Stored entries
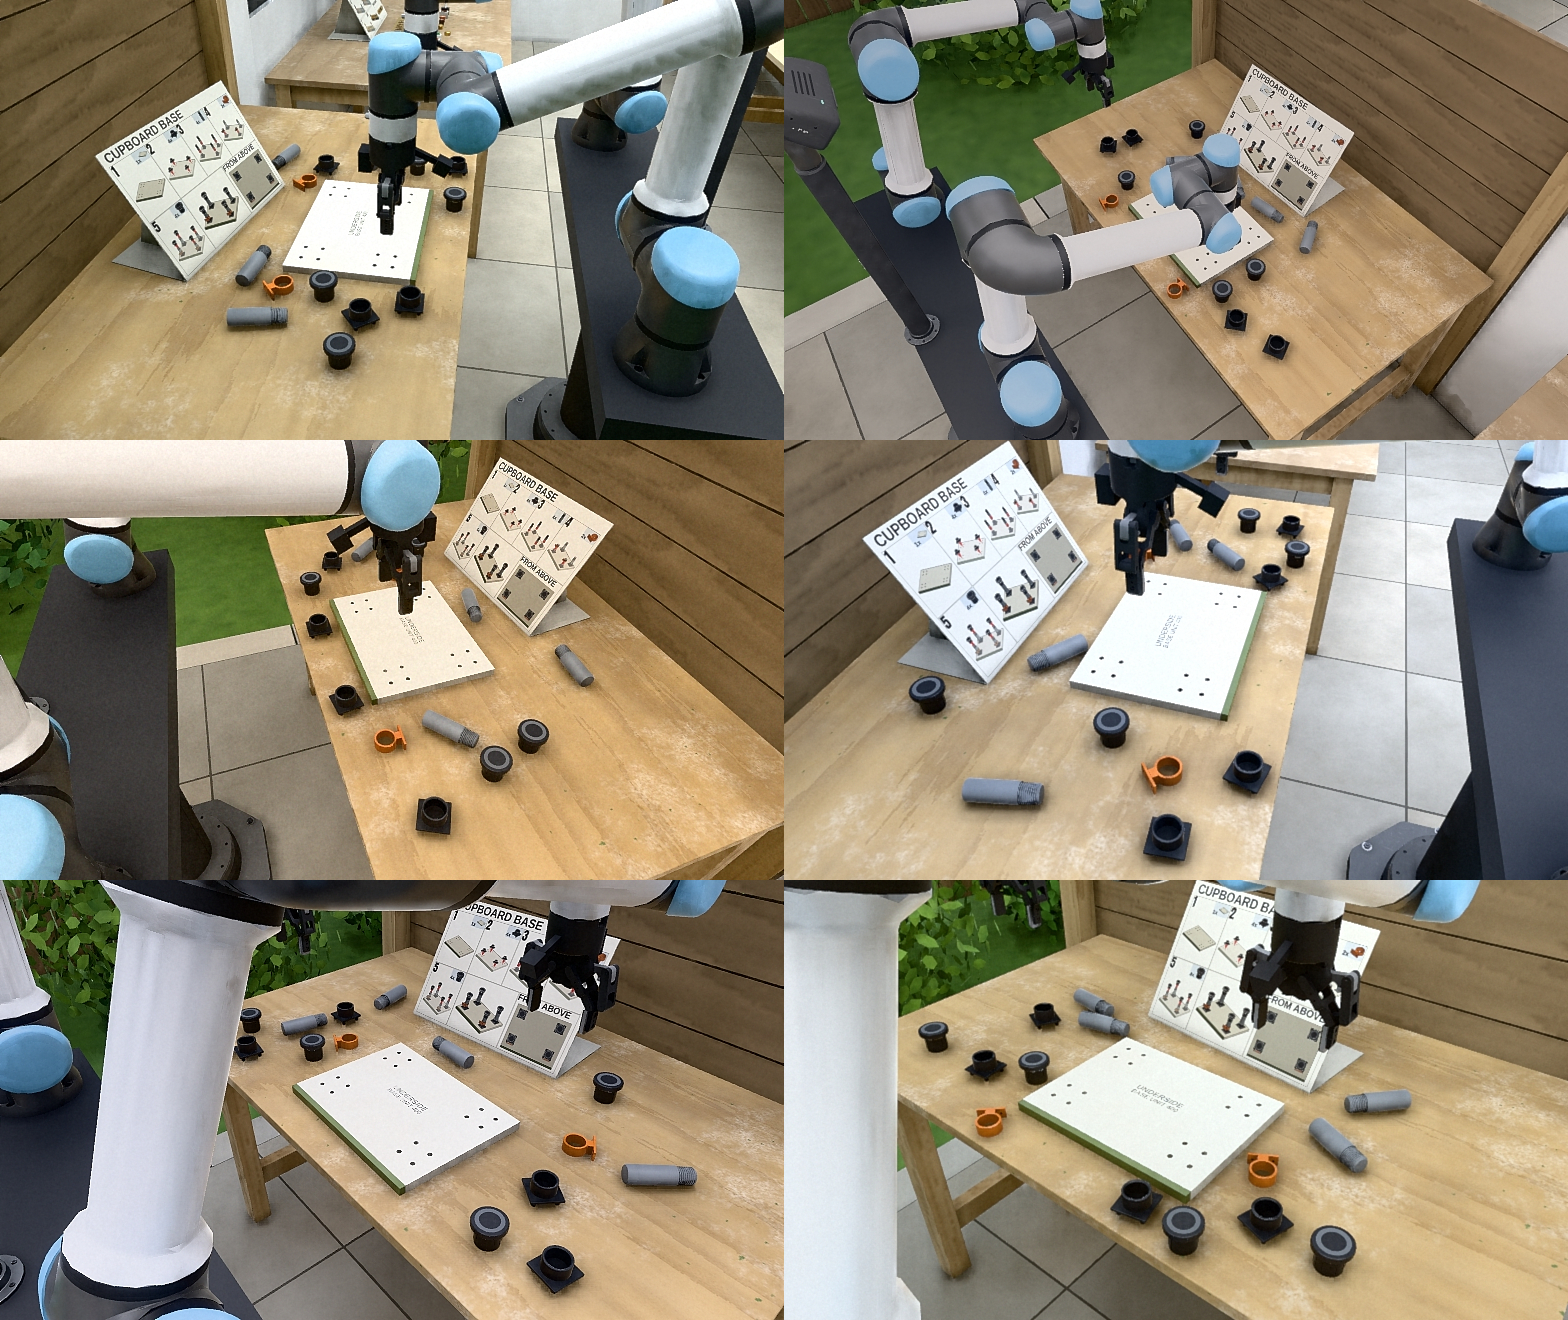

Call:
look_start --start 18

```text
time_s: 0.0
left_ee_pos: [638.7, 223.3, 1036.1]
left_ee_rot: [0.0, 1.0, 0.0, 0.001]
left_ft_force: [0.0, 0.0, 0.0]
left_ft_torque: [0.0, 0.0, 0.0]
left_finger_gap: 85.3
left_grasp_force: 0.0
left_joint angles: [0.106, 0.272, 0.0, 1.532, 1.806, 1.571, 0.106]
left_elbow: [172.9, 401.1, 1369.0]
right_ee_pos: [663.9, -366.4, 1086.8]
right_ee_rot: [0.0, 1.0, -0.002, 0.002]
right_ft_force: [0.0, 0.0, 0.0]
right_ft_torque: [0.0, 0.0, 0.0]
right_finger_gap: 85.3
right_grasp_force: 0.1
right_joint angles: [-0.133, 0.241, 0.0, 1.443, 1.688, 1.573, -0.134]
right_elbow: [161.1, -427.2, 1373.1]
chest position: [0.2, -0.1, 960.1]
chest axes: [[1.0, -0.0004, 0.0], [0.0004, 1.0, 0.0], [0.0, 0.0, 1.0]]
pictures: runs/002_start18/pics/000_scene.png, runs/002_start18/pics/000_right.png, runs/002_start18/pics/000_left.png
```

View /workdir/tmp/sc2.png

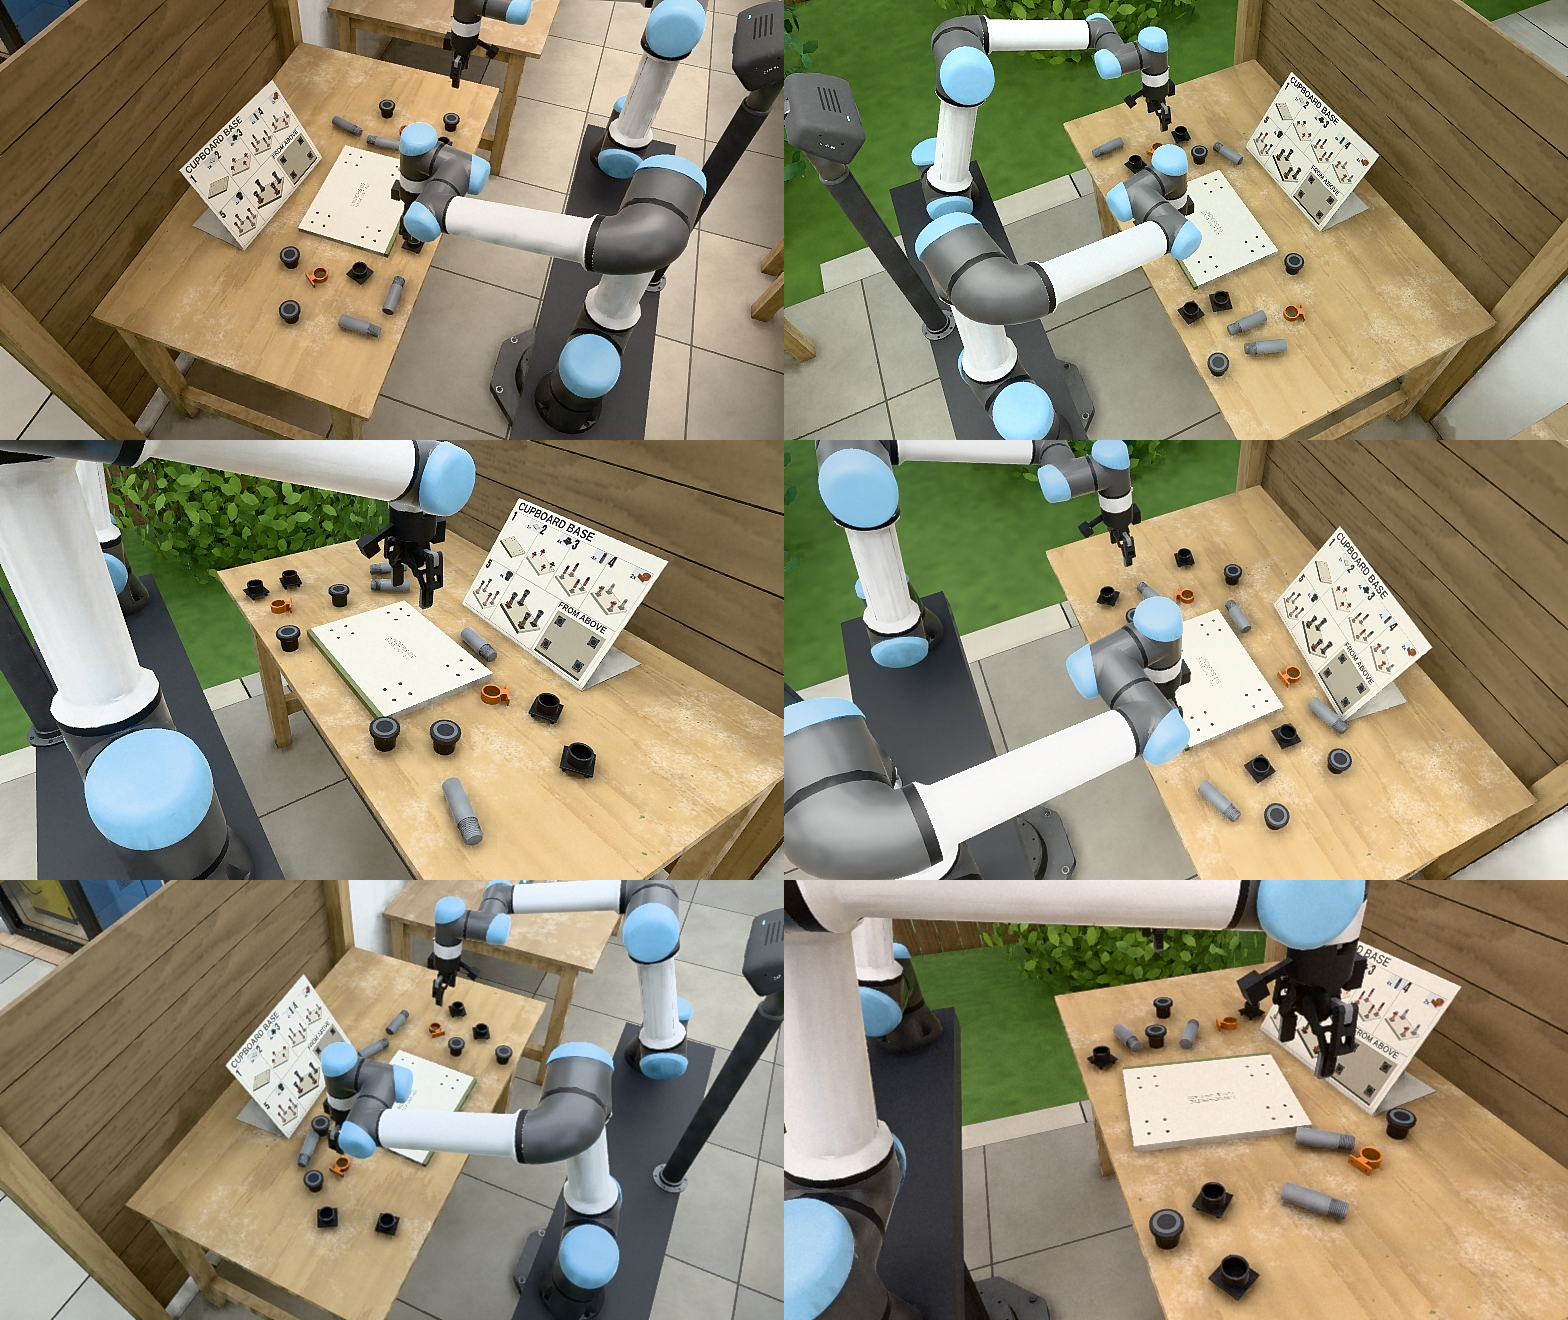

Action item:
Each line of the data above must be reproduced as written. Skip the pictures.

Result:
Call:
look_start --start 18

```text
time_s: 0.0
left_ee_pos: [638.7, 223.3, 1036.1]
left_ee_rot: [0.0, 1.0, 0.0, 0.001]
left_ft_force: [0.0, 0.0, 0.0]
left_ft_torque: [0.0, 0.0, 0.0]
left_finger_gap: 85.3
left_grasp_force: 0.0
left_joint angles: [0.106, 0.272, 0.0, 1.532, 1.806, 1.571, 0.106]
left_elbow: [172.9, 401.1, 1369.0]
right_ee_pos: [663.9, -366.4, 1086.8]
right_ee_rot: [0.0, 1.0, -0.002, 0.002]
right_ft_force: [0.0, 0.0, 0.0]
right_ft_torque: [0.0, 0.0, 0.0]
right_finger_gap: 85.3
right_grasp_force: 0.1
right_joint angles: [-0.133, 0.241, 0.0, 1.443, 1.688, 1.573, -0.134]
right_elbow: [161.1, -427.2, 1373.1]
chest position: [0.2, -0.1, 960.1]
chest axes: [[1.0, -0.0004, 0.0], [0.0004, 1.0, 0.0], [0.0, 0.0, 1.0]]
pictures: runs/002_start18/pics/000_scene.png, runs/002_start18/pics/000_right.png, runs/002_start18/pics/000_left.png
```

View /workdir/tmp/sc2.png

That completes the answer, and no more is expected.